Discovering the Largest Fossil River Dolphin in the Amazonian Basin In the vast and enigmatic Amazon rainforest, a team of international researchers has made a remarkable discovery that sheds new light on the ancient aquatic life that once thrived in this region.

The team, led by the University of Zurich (UZH), has uncovered the largest fossil river dolphin ever found, a species that lived 16 million years ago in the proto-Amazonian landscape. The newly discovered species, named “Pebanista yacuruna” in honor of a mythical aquatic people believed to inhabit the Amazon basin, measured between 3 to 3.5 meters in length, making it the largest known river dolphin to have ever existed.

Remarkably, this ancient giant is not directly related to the modern-day Amazon river dolphins, but rather represents the last survivor of a different group of cetaceans that once roamed our planet. The Pebanista dolphin belongs to the Platanistoidea, a group of dolphins that were once common in the world’s oceans between 24 and 16 million years ago.

Researchers believe that their original marine ancestors invaded the prey-rich freshwater ecosystems of the proto-Amazon region and adapted to this new environment. 16 million years ago, the Peruvian Amazon looked very different from what it is today, says lead author Aldo Benites-Palomino from the UZH Department of Paleontology. Much of the Amazon lowland was covered by a vast system of lakes and swamps called Pebas.

This landscape included aquatic, semi-aquatic, and terrestrial ecosystems (such as swamps and floodplains) and stretched across what is now Colombia, Ecuador, Bolivia, Peru, and Brazil. As the Pebas system began to give way to the modern Amazon around 10 million years ago, the new habitats caused the disappearance of Pebanista’s prey, leading to the giant dolphin’s extinction.

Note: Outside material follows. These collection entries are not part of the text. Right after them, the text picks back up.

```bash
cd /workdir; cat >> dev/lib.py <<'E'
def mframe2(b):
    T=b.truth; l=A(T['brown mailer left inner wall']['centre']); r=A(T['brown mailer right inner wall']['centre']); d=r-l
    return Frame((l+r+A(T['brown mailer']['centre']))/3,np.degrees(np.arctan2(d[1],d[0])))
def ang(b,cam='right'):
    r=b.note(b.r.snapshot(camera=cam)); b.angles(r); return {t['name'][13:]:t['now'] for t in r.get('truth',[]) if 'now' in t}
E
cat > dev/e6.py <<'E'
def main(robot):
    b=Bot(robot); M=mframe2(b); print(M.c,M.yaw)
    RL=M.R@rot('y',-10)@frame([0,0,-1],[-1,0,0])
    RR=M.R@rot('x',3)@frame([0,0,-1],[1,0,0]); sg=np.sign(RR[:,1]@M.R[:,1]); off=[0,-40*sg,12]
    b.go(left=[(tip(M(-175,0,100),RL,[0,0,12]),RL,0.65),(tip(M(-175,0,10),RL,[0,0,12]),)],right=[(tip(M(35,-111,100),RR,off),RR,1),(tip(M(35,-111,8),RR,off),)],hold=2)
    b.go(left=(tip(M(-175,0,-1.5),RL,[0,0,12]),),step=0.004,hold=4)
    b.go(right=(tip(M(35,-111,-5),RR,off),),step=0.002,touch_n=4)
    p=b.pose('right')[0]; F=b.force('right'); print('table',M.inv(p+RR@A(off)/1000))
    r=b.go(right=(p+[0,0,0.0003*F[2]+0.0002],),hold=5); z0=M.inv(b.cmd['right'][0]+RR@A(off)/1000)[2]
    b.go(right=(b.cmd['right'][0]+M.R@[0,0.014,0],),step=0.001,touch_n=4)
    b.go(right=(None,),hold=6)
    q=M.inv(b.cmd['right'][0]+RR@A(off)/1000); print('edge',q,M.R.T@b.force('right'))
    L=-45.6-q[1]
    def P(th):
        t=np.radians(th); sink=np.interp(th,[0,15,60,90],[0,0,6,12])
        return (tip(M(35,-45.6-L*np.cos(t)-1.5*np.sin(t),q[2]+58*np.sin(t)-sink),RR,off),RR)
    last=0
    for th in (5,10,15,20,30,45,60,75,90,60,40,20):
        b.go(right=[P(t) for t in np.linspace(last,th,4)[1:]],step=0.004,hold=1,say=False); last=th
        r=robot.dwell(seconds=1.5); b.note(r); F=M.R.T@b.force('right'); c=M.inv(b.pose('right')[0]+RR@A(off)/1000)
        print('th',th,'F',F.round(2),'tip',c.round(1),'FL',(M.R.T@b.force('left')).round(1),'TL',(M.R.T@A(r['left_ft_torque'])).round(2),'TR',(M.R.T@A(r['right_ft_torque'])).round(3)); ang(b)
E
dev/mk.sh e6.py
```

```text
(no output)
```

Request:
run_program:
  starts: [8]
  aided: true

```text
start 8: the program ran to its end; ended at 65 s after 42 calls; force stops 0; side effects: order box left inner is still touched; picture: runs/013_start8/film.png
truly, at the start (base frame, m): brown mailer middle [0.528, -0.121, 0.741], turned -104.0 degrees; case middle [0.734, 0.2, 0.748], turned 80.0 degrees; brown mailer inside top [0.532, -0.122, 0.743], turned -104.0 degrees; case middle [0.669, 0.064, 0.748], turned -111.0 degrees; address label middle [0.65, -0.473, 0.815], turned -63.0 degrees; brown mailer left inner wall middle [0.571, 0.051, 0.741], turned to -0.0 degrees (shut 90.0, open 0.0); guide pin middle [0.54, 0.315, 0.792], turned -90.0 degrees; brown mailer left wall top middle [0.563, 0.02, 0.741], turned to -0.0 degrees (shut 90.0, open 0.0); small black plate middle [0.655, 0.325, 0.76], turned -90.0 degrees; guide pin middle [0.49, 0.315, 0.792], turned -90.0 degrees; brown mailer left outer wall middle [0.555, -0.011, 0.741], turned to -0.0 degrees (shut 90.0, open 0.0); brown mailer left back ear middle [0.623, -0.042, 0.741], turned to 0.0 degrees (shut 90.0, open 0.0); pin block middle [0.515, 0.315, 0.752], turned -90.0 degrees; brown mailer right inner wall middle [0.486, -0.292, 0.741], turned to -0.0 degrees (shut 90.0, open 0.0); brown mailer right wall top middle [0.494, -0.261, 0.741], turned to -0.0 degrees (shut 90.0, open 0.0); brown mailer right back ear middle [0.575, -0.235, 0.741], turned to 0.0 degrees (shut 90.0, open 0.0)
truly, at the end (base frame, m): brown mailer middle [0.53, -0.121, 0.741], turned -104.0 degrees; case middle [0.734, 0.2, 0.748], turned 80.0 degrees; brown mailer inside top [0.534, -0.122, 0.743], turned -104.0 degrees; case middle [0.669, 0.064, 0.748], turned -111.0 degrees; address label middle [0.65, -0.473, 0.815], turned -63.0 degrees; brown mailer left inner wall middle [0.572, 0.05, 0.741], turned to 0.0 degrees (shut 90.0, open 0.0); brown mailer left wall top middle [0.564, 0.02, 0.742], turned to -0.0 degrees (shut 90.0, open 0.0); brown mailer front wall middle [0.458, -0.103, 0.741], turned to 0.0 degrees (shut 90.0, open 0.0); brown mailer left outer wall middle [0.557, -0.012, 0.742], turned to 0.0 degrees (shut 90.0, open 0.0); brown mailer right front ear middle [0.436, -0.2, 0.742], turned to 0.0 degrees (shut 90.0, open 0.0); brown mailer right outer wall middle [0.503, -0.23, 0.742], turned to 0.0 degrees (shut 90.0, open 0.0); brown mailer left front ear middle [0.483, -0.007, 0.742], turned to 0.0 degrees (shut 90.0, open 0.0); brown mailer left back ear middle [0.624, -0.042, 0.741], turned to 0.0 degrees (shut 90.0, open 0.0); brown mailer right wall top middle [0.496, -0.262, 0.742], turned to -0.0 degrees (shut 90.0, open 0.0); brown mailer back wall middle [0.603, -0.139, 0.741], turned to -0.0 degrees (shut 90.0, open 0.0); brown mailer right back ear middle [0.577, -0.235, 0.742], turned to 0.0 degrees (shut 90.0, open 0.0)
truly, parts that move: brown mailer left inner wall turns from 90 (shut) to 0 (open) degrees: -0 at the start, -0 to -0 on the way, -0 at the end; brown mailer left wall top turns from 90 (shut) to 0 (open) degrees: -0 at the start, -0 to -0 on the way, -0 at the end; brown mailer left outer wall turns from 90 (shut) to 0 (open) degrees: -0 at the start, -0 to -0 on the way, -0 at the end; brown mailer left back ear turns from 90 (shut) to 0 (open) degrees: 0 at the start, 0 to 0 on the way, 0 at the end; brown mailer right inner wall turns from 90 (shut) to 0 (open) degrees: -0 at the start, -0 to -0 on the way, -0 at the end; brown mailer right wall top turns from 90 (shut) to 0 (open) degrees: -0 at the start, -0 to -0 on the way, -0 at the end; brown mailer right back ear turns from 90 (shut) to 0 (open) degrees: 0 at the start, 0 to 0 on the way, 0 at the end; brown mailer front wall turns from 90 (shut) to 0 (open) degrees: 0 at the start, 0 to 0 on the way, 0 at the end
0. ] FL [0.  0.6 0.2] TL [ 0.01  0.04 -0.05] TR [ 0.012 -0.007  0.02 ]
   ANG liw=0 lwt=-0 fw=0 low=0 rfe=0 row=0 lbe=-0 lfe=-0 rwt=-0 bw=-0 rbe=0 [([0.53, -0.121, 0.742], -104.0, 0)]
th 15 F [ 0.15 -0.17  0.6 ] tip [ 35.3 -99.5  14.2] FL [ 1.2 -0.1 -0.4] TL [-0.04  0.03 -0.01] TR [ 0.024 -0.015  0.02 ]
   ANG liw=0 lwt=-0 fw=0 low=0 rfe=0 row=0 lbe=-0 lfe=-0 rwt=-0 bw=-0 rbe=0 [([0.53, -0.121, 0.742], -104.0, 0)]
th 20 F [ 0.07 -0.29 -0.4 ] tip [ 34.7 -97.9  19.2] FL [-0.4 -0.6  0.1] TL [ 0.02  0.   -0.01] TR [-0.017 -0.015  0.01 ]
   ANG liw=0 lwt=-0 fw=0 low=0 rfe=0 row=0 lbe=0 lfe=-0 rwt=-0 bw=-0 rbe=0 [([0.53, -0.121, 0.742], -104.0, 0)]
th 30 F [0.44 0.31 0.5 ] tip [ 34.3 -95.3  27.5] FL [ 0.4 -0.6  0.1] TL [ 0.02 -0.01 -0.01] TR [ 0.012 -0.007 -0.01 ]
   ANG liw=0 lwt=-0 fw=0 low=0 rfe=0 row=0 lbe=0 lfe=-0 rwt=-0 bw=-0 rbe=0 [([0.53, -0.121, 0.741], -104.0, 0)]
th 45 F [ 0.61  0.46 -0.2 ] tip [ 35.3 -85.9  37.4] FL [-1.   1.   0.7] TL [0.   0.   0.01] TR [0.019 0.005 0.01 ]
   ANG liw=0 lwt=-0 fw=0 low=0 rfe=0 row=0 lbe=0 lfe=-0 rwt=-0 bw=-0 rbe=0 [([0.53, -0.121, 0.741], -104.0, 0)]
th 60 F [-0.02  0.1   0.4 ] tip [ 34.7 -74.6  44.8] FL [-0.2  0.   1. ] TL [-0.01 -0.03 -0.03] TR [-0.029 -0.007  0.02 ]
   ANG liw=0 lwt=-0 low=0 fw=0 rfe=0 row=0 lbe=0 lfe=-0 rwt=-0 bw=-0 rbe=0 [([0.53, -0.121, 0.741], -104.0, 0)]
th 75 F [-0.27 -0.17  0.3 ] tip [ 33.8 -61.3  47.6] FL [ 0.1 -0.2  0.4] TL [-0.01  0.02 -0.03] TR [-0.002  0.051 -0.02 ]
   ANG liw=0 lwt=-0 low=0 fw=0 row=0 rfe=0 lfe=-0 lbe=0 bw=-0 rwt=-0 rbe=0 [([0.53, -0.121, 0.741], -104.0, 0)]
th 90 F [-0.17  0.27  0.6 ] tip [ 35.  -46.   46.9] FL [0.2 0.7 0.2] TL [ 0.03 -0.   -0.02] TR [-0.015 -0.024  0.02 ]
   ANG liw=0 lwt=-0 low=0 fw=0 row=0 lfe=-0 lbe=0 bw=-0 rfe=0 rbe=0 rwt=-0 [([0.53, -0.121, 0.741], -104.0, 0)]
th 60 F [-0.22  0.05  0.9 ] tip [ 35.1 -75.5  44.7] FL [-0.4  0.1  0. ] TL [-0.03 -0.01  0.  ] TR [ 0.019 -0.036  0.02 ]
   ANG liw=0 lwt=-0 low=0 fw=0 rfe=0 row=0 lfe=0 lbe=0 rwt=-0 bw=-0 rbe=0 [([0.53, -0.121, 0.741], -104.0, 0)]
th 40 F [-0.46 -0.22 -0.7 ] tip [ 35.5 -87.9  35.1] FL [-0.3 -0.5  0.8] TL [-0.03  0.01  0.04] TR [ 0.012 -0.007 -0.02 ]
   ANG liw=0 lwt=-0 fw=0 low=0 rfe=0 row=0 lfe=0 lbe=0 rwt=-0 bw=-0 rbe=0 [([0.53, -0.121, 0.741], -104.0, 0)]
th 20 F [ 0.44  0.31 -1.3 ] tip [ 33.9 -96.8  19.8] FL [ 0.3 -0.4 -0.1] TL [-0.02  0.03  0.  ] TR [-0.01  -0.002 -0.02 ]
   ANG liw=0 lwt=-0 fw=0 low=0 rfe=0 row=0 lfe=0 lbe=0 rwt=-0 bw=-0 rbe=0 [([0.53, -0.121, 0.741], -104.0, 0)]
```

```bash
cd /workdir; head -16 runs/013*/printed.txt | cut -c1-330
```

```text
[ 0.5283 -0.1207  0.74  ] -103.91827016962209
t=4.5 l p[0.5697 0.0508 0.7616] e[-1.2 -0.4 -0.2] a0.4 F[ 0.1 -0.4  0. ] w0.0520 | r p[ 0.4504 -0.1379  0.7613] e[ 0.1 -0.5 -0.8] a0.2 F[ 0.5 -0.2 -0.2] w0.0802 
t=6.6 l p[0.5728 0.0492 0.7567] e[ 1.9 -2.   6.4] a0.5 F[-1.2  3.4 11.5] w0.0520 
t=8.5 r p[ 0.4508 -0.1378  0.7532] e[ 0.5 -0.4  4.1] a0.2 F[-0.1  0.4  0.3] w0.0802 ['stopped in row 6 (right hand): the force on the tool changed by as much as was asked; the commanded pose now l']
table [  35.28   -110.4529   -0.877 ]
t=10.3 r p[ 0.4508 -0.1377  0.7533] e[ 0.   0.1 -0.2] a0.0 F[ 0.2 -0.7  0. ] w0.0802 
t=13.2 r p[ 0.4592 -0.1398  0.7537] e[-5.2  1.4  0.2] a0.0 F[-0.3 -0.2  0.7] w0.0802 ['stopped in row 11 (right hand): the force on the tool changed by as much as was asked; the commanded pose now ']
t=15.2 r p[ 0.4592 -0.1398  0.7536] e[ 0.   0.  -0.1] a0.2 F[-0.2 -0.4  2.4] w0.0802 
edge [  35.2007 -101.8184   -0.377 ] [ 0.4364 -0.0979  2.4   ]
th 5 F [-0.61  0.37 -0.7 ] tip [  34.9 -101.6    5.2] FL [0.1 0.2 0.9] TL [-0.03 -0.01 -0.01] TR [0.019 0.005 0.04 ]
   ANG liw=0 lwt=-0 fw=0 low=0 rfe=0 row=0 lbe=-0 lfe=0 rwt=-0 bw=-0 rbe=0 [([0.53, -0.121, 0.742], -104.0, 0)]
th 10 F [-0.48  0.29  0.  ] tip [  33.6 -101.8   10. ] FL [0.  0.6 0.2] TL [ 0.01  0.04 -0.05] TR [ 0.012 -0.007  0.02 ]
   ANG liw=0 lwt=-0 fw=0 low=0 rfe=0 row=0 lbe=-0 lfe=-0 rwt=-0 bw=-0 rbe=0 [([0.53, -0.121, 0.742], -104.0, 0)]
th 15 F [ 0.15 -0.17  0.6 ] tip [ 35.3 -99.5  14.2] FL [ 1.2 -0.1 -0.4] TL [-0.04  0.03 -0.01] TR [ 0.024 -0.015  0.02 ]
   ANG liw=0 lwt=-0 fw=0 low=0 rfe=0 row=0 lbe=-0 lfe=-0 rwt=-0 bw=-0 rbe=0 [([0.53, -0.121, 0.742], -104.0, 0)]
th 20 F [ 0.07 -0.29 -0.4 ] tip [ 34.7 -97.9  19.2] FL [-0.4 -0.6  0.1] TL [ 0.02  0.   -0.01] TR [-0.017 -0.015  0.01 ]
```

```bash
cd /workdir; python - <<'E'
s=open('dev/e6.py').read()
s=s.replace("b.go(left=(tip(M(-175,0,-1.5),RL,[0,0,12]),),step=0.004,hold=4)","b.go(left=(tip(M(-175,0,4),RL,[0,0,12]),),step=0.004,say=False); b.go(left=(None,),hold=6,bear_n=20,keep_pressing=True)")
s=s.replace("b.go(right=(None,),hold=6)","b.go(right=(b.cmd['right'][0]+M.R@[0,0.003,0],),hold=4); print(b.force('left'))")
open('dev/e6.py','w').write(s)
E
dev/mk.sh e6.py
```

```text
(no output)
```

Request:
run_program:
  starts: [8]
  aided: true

This opened an ecological niche that was then exploited by the ancestors of the modern Amazon river dolphins (Inia), which were also facing extinction in the oceans due to the rise of new cetacean species, such as modern ocean dolphins. We discovered that its size is not the only remarkable aspect, says Benites-Palomino. With this fossil record from the Amazon, we expected to find close relatives of the modern Amazon river dolphin, but instead, the closest relatives of Pebanista are the river dolphins of South Asia (genus Platanista).

Pebanista and Platanista share highly developed facial crests, specialized bony structures associated with echolocation, the ability to “see” by emitting high-frequency sounds and listening to their echoes, which they rely heavily on for hunting.

For river dolphins, echolocation or biosonar is even more critical as the waters they inhabit are extremely turbid, which hinders their vision, explains Gabriel Aguirre-Fernández, a researcher at UZH who also participated in this study. The long snout with many teeth suggests that Pebanista fed on fish, as do other river dolphin species today.

After two decades of work in South America, we had found several giant forms from the region, but this is the first dolphin of its kind, adds Marcelo R. Sánchez-Villagra, director of the UZH Department of Paleontology. We were particularly intrigued by its peculiar biogeographic history over deep time.

The Amazon rainforest is one of the most challenging regions for paleontological fieldwork. Fossils are only accessible during the dry season, when river levels are low enough to expose the ancient fossil-bearing rocks. If these fossils are not collected in time, the rising water levels during the rainy season will wash them away, and they will be lost forever.

The holotype, the single physical specimen on which the description and naming of a new species is based, of Pebanista was found in 2018, when the lead author of the study was still a university student.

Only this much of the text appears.